FIG. 2 is a functional block diagram illustrating a configuration of a light emission angle calculation unit.

FIG. 3 is a diagram for explaining an emission angle of a semiconductor laser.

FIG. 4 is a flowchart showing an operation procedure in the light-emitting angle measuring device of the light source for the optical pickup according to the embodiment of the present invention.
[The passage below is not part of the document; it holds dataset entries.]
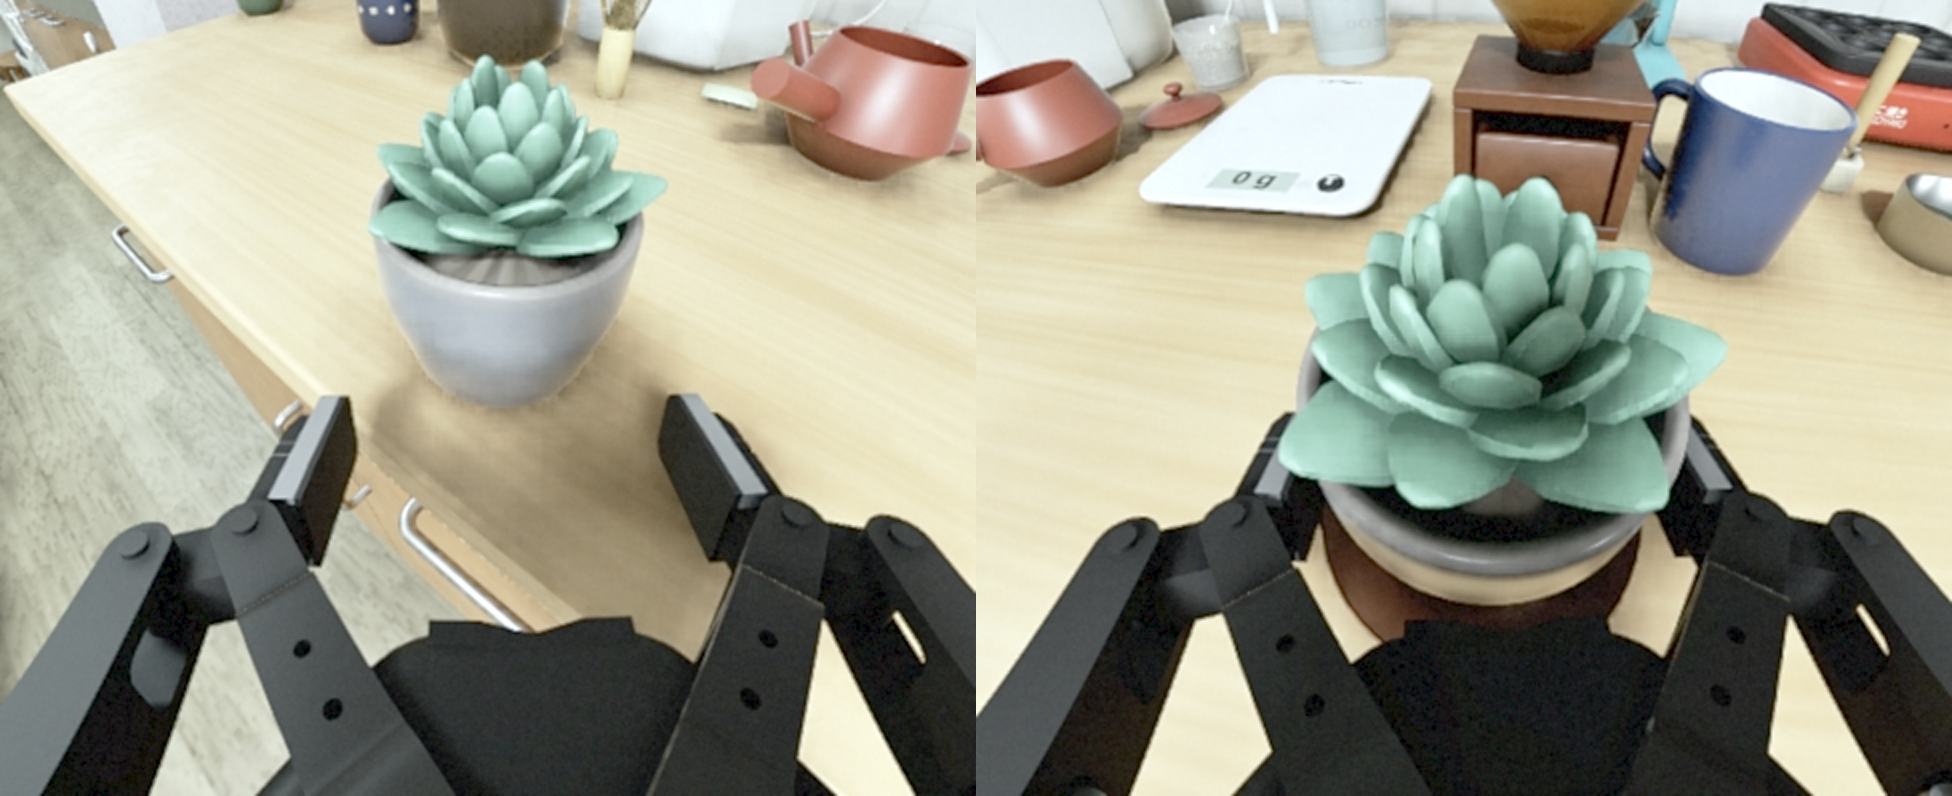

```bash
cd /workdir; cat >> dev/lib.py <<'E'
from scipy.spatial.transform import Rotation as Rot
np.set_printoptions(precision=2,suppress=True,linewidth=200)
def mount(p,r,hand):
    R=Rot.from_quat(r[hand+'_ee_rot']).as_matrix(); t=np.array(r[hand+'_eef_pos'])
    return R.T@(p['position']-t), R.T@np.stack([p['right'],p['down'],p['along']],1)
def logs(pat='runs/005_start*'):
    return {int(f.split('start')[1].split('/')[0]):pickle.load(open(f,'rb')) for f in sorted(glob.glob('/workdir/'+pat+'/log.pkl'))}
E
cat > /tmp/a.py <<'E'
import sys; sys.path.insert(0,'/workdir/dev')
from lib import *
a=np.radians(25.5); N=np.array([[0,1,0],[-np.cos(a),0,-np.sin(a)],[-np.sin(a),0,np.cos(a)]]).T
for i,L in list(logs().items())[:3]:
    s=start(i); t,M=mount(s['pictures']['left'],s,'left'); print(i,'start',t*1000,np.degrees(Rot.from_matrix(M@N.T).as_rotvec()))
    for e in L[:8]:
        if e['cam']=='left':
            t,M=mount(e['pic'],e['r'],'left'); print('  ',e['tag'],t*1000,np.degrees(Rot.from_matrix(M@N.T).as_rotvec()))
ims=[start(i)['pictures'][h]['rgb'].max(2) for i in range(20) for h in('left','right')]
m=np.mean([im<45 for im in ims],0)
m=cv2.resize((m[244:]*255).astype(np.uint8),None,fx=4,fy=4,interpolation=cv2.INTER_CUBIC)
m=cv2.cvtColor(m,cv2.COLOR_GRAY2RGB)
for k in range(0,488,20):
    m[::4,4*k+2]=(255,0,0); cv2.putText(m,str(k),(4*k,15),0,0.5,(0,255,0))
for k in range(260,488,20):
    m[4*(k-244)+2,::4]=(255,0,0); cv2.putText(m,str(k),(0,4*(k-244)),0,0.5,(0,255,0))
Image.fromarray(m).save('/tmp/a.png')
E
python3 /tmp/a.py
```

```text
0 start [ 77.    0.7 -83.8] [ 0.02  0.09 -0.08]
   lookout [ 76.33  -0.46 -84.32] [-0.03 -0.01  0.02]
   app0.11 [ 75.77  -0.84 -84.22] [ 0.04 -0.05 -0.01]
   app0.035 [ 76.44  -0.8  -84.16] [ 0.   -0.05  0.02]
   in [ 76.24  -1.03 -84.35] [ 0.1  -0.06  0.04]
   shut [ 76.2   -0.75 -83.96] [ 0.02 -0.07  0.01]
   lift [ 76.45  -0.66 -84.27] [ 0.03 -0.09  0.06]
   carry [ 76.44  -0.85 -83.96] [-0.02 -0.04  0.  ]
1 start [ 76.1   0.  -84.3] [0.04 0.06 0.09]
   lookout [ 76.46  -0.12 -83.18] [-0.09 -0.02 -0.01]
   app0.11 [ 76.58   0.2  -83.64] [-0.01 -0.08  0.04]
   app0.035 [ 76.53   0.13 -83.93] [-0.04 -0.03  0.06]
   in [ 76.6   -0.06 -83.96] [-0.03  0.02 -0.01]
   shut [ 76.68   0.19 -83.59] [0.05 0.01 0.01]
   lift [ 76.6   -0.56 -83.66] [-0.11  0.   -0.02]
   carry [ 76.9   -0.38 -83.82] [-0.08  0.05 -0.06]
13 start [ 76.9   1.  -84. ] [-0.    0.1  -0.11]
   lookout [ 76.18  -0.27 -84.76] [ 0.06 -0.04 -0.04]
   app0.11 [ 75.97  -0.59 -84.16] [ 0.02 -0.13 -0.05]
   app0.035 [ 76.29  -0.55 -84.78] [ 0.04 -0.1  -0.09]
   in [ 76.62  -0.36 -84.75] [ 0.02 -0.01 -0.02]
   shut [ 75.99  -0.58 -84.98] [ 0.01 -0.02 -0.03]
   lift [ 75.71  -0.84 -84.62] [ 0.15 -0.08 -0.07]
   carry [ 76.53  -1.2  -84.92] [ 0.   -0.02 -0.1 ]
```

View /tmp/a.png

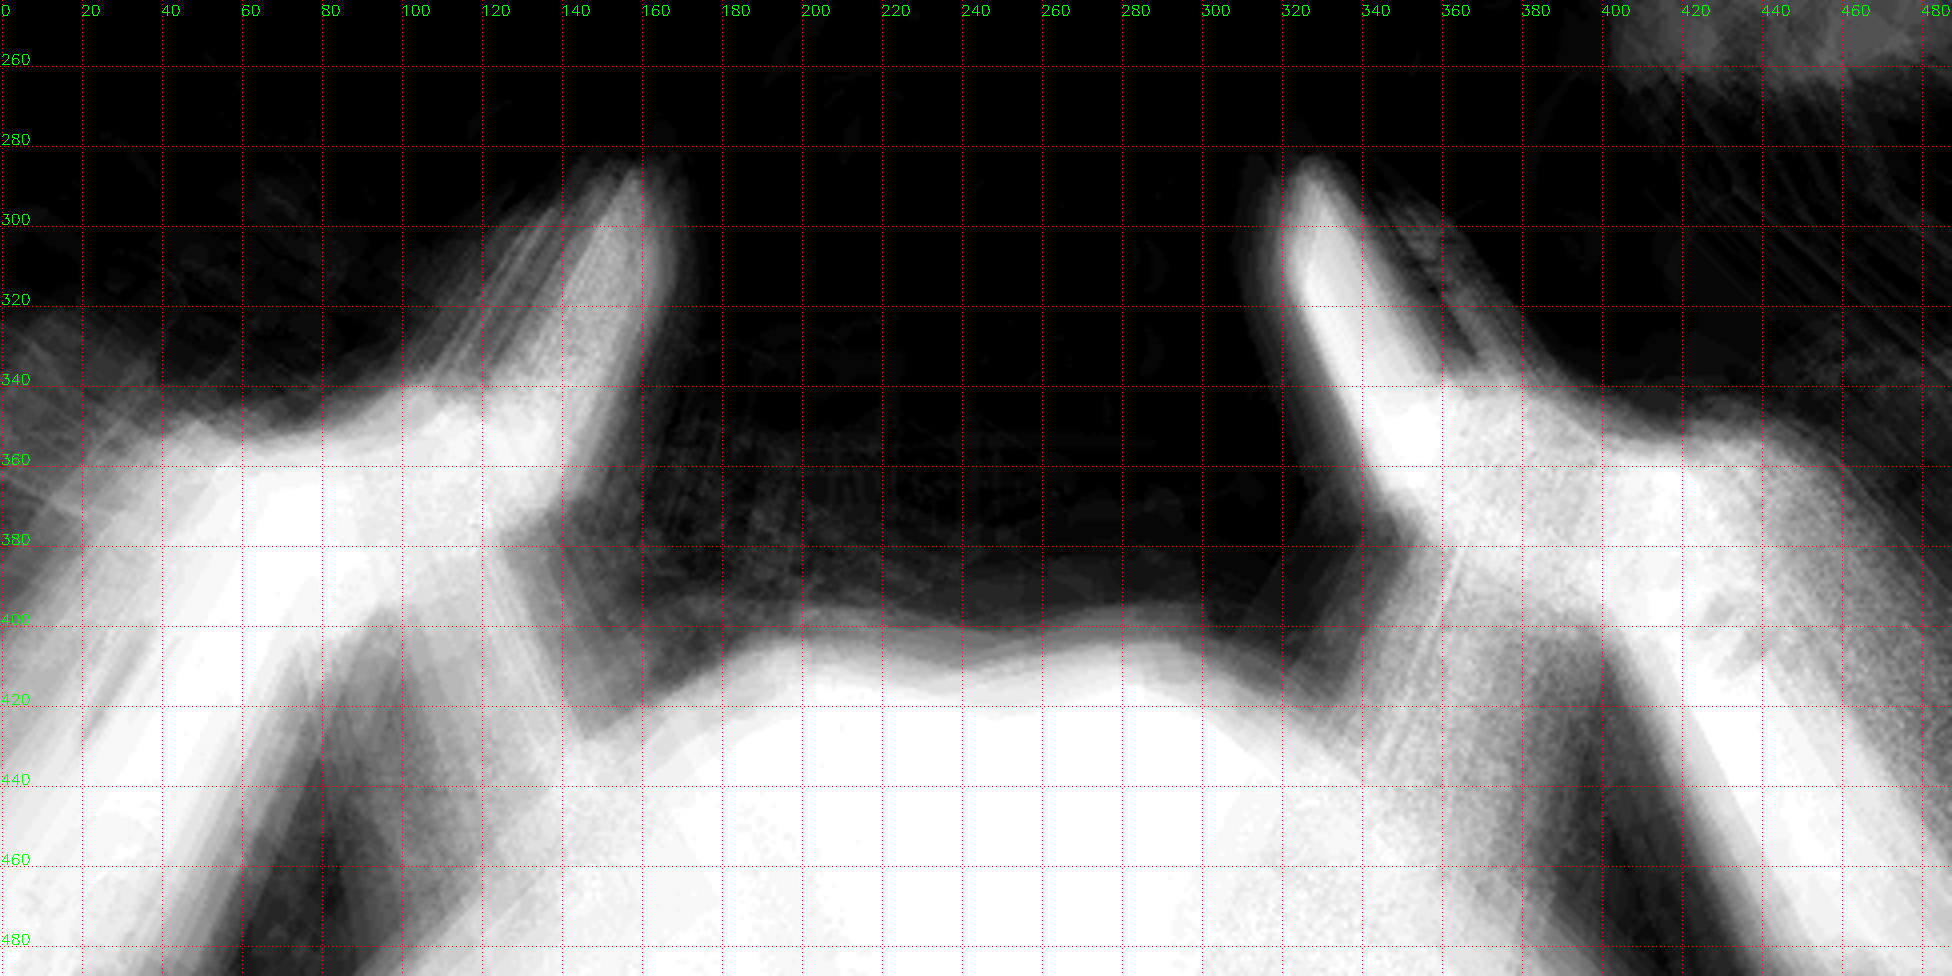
[Description of Signs] 1 Emission Angle Measurement Device 2 Pressing Member 3 Light Amount Distribution Measurement Unit 4 Carrier Unit 5 Light Receiving Unit 5A Slit 5B Holding Member 6 Emission Angle Calculation Unit 7 Power Supply 8 Guide Member 10 Submount (Mount Member) 11 Semiconductor Laser (Light source for optical pickup) 12 Display unit 13 Printing unit 14 Data storage area 14A First data storage unit 14B Second data storage unit 15 Measurement point detection unit 16 Angle calculation unit P1 Reference surface Q1 Contact surface

Claims (3)

[Claims] 1. An apparatus for measuring a light emission angle of a light source for an optical pickup mounted on a mount member having a required reference surface with respect to the reference surface, the device being adapted to press the reference surface of the mount member. A pressing member having a contact surface; a light amount distribution measuring unit capable of measuring a light amount distribution from the light source by moving along a light emitting direction of the light source behind the pressing member; An optical pickup for an optical pickup, comprising: a light emission angle calculation unit that calculates a light emission angle of the light source with respect to the reference plane based on the light amount distribution at two different points obtained by the distribution measurement unit. Emission angle measuring device for light source. 2. The light quantity distribution measuring section is provided on the carrier section so as to be able to move linearly behind the pressing member, and on the carrier section so as to be able to move in a direction intersecting the moving direction of the carrier section. 2. The light-emitting angle measuring device for a light source for an optical pickup according to claim 1, further comprising a light receiving portion having a slit. 3. When measuring an emission angle of the light source for an optical pickup mounted on a mount member having a required reference surface with respect to the reference surface, the reference surface of the mount member is pressed against a predetermined contact surface. In this state, after measuring the light amount distribution at two points having different distances from the reference plane along the light emitting direction of the light source, the corresponding measurement points on the light amount distribution at these two points are used to determine the light source distribution of the light source. A method for measuring a light emission angle of a light source for an optical pickup, wherein a light emission angle with respect to a reference plane is obtained.